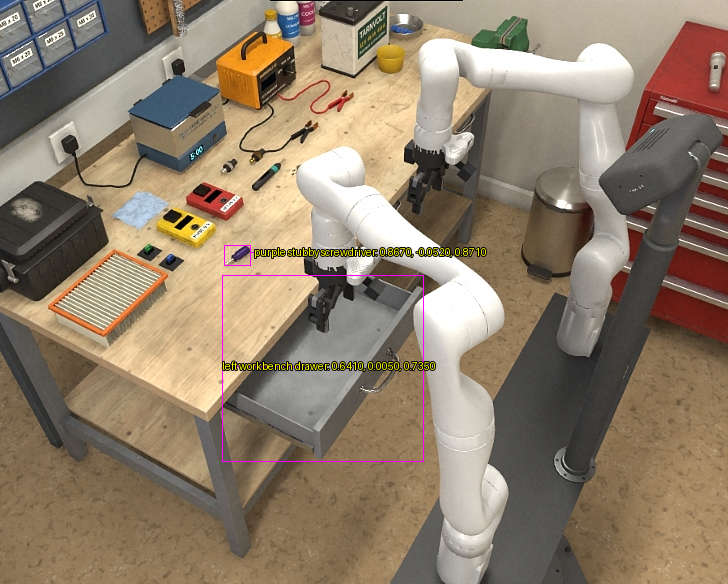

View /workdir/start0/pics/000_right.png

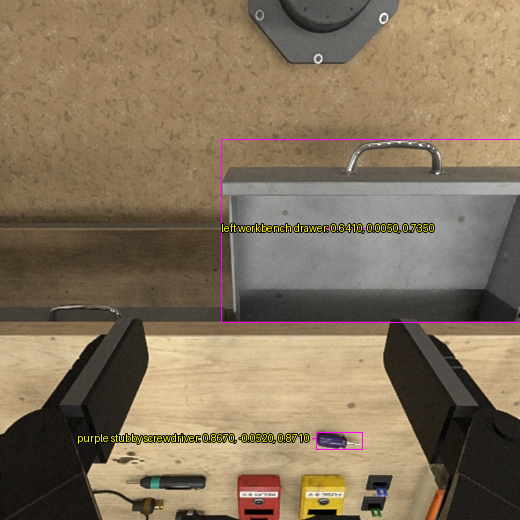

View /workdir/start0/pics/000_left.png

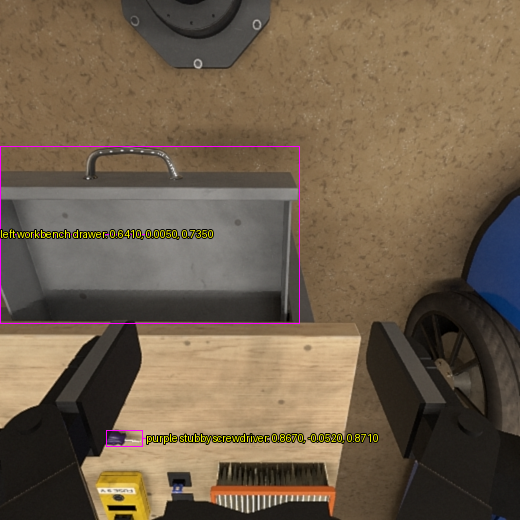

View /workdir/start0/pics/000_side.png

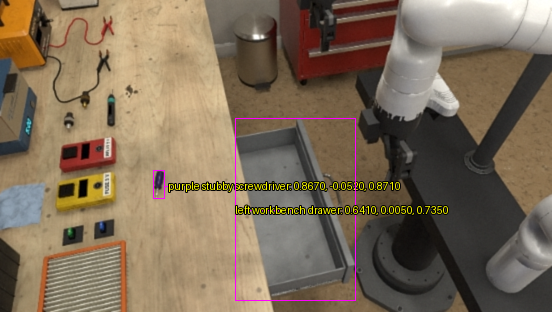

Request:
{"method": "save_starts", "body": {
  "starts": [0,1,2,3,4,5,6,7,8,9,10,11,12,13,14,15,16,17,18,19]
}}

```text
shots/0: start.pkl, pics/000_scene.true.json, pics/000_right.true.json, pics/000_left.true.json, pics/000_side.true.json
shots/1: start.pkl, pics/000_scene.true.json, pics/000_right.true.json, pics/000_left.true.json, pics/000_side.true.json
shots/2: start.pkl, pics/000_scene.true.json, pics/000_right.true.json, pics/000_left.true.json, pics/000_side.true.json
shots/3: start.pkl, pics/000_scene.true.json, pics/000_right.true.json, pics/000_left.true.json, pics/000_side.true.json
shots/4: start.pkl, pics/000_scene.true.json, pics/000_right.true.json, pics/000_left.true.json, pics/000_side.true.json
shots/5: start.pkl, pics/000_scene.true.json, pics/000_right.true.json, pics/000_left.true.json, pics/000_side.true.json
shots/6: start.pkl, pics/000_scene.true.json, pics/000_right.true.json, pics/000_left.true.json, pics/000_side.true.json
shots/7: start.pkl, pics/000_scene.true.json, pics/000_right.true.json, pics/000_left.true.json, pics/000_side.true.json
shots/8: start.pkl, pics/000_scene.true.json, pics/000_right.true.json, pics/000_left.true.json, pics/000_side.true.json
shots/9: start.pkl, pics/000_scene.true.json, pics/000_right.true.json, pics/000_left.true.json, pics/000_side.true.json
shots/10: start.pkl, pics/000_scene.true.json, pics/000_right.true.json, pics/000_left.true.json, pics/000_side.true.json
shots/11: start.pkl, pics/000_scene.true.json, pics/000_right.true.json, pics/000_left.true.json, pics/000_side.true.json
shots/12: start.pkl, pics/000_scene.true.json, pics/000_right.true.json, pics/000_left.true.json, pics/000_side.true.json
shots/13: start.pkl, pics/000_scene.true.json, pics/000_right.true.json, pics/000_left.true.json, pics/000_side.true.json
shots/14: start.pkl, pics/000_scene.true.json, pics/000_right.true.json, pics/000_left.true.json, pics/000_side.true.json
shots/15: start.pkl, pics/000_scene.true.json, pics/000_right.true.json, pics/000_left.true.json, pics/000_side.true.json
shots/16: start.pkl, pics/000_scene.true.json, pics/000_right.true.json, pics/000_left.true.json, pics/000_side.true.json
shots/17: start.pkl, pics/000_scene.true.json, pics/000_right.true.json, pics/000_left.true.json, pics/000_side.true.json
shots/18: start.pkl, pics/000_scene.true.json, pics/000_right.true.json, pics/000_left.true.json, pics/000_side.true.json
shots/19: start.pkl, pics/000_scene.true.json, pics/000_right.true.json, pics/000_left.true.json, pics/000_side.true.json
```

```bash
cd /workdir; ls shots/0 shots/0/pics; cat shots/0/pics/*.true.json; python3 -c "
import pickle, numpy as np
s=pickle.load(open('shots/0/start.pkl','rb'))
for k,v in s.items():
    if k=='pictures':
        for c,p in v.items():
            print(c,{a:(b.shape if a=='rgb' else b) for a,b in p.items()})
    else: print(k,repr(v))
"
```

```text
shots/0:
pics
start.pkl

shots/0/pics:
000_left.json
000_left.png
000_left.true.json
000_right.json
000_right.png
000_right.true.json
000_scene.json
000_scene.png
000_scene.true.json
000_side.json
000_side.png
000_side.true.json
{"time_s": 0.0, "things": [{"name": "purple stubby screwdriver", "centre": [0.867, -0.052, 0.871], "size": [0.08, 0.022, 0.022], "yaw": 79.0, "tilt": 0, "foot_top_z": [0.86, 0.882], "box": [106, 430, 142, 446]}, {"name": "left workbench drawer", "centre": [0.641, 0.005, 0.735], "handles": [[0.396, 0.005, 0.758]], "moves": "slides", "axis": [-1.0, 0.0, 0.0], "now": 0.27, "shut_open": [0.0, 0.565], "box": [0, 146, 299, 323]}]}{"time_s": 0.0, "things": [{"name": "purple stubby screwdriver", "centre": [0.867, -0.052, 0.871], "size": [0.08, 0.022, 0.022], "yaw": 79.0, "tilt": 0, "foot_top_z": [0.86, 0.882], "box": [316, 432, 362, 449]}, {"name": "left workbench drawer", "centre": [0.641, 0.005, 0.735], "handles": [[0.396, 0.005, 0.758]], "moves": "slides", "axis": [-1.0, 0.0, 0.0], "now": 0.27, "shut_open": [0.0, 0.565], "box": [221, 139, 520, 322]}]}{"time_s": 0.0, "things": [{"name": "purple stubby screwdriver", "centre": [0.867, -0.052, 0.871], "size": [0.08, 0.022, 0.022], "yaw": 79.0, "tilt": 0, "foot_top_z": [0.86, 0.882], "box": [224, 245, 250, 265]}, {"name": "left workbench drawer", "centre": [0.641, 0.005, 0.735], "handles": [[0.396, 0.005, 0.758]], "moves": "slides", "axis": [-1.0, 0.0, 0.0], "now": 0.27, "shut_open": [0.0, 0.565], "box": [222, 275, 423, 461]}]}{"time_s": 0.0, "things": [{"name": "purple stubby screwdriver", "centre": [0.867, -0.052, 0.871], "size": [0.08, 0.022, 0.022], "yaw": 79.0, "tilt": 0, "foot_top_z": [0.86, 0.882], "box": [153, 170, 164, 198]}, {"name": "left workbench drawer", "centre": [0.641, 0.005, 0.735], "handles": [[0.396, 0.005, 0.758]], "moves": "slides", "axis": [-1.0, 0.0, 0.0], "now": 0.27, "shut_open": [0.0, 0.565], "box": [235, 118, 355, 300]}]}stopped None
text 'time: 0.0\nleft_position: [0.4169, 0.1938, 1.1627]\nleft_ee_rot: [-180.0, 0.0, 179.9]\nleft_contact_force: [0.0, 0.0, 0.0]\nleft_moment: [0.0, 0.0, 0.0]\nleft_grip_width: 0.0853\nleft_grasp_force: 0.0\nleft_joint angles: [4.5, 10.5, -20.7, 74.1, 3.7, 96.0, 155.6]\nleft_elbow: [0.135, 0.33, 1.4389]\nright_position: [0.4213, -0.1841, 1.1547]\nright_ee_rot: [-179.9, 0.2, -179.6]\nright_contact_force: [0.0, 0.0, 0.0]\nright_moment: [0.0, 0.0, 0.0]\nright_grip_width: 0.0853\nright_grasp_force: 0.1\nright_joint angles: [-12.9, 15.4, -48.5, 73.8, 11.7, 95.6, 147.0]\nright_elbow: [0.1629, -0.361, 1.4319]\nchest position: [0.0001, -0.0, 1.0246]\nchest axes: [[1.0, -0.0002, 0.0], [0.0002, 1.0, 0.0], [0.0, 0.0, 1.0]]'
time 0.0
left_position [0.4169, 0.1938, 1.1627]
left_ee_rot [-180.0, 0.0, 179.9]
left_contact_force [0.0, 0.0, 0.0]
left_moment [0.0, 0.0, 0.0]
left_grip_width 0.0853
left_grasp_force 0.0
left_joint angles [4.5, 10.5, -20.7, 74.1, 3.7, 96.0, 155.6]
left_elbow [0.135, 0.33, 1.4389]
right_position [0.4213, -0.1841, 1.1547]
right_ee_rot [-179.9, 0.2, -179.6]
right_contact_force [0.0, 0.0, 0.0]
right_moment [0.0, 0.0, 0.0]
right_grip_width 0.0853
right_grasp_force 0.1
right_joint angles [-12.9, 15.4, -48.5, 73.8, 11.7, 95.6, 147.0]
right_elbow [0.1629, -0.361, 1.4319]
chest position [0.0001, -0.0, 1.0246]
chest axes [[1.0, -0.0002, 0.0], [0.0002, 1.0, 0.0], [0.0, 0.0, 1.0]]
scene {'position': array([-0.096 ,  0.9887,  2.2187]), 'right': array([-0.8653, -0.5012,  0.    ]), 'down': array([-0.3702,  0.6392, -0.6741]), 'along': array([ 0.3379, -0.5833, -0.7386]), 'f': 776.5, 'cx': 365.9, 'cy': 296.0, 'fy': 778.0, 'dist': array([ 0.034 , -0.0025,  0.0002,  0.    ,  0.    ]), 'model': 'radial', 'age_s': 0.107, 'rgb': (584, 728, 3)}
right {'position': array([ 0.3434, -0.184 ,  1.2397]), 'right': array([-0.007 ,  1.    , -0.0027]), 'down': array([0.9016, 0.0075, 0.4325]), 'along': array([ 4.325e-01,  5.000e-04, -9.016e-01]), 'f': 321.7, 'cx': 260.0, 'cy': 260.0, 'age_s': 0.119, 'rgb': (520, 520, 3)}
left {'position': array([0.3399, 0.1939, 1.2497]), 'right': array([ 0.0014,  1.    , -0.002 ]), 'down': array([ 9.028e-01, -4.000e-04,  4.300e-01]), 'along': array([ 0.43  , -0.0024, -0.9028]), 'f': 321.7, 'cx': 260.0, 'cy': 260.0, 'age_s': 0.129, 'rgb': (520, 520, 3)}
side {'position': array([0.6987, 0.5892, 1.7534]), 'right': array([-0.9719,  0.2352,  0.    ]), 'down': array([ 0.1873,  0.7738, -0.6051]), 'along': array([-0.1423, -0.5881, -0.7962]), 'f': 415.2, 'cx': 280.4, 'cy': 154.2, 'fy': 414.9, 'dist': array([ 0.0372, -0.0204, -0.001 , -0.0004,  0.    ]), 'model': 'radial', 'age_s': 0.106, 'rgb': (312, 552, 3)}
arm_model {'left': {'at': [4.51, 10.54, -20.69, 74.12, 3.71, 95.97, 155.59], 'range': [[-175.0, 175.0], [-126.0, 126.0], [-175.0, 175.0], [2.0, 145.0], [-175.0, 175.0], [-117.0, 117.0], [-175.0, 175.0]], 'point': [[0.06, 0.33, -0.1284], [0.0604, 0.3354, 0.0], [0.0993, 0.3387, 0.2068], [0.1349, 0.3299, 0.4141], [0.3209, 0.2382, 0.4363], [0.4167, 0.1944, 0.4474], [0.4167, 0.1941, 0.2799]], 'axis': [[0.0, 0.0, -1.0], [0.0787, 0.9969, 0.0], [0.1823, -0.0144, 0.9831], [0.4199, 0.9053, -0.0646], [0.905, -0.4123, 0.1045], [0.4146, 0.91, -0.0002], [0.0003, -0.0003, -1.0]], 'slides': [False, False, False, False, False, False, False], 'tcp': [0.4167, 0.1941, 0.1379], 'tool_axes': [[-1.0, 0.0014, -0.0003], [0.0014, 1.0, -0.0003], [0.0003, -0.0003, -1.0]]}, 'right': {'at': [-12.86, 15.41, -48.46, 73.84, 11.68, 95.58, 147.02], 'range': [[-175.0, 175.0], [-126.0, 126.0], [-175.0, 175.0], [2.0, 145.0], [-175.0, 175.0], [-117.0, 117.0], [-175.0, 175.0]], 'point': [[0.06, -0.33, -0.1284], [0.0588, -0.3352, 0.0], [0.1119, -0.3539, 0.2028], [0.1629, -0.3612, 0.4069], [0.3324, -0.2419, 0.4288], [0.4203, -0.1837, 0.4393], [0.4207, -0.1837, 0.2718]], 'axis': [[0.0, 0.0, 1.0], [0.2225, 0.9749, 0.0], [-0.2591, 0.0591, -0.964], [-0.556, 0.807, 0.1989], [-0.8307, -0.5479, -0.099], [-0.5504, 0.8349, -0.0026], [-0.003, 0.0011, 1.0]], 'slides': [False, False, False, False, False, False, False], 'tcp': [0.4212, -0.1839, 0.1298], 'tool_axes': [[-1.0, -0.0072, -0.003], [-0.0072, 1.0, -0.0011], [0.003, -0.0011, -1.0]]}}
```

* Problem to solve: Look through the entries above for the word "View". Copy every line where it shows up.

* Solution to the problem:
View /workdir/start0/pics/000_right.png
View /workdir/start0/pics/000_left.png
View /workdir/start0/pics/000_side.png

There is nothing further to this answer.